Although the Republicans held the majority in the Senate in 1986, and therefore dominated the Senate Judiciary Committee, Sessions’ nomination to the Federal bench was derailed, on a bi-partisan vote, after it was revealed that the nominee had harbored, or at least had expressed, racist sentiments during his time as U.S. Attorney.

During those 1986 hearings, a number of Justice Department officials, including J. Gerald Hebert (a man of impeccable professional credentials and high personal integrity), testified under oath that Sessions had made racist statements in their presence. Moreover, Gerry Hebert said that the nominee had referred to the NAACP and ACLU as “un-American and “Communist-inspired.”

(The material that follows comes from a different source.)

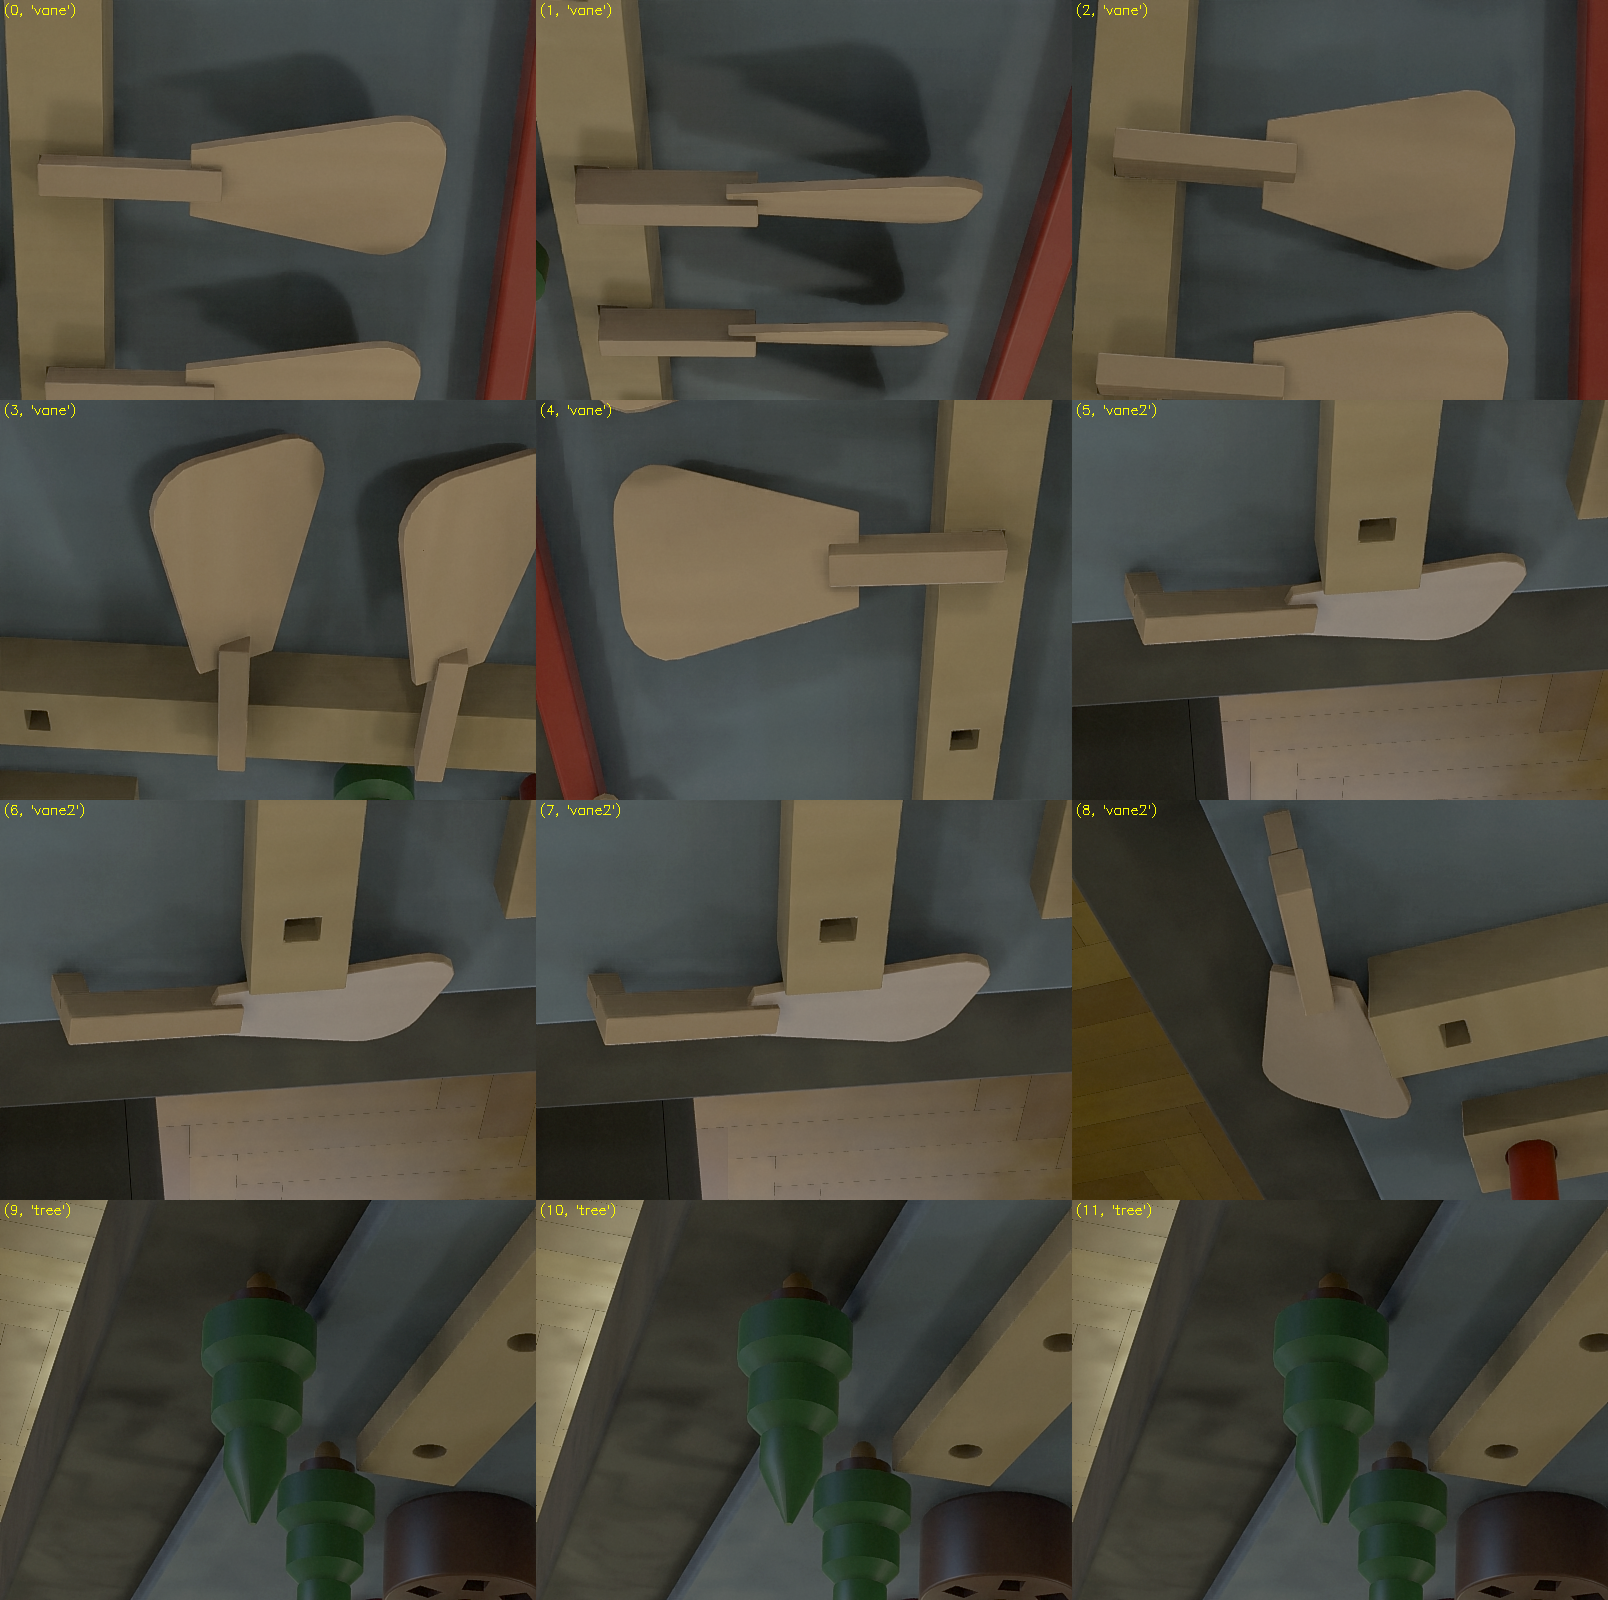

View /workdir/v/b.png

And what was Sessions’ rationale for such a serious charge? Those organizations, among others, had—in Sessions’ view—“forced civil rights down the throats of people.” Hebert went on to recount how Jeff Sessions had once referred to a white civil rights lawyer who dealt with voting rights cases a “disgrace to his race.”

Another Justice Department lawyer, an African American Assistant U.S. Attorney, testified that Sessions once said he thought the Ku Klux Klan was “OK until I found out they smoked pot.” The same witness also alleged, under oath, that Sessions had once referred to him as “boy”, and that “Mr. Sessions admonished me to ‘be careful what you say to white folks.’”

Sessions defended himself by claiming that his remarks were taken out of context, or that they were innocent “jokes”, and comments meant in jest. Sessions’ notion of what is funny must be examined in the context of the past week’s hearings wherein he and other Republicans attempted to discredit Ms Kagan by trashing the noble and historic role played by her mentor, the late Supreme Court Justice Thurgood Marshall, the first African American ever appointed to the Supreme Court.

Sessions’ own temperament and character became evident during the course of a particularly disturbing exchange with then-Democratic Sen. Joe Biden  in those 1986 hearings. Biden asked Sessions whether or not he had referred to the NAACP and other civil rights groups as “un-American.” Astonishingly, both at the time but particularly in retrospect, Sessions’ defense was, “I’m often loose with my tongue. I may have said something about the NAACP being un-American or Communist, but I meant no harm by it.”

No harm? Indeed!

Whether or not Sen. Sessions has a right to be bitter still over that experience and outcome in 1986, when he became only the second person in a half century to be denied confirmation to a federal judgeship is arguable. What is not okay, however, is to argue that Sessions’ own record and rhetoric aren’t fair game as he goes about trying to defeat Ms Kagan or any future judicial nominees put forward by President Obama.

Moreover, if someone of Sessions’ caliber is going to go after the likes of Elena Kagan and Thurgood Marshall through the use of innuendo and code words, then he should expect to be subjected to critical cross-examination and vigorous challenge by his colleagues, the media, and American citizens of all types and persuasions.

It’s way past time to put a stop to cheap shots and demagoguery, especially when employed by politicians whose own records are suspect, or worse.

Les Francis is a Washington-based public affairs and political consultant. He is former chief of staff to then U.S. Rep. Norman Y. Mineta (D-San Jose) and Deputy White House Chief of Staff to President Jimmy Carter. He also served as  Executive Director of the Democratic National Committee and the Democratic Congressional Campaign Committee.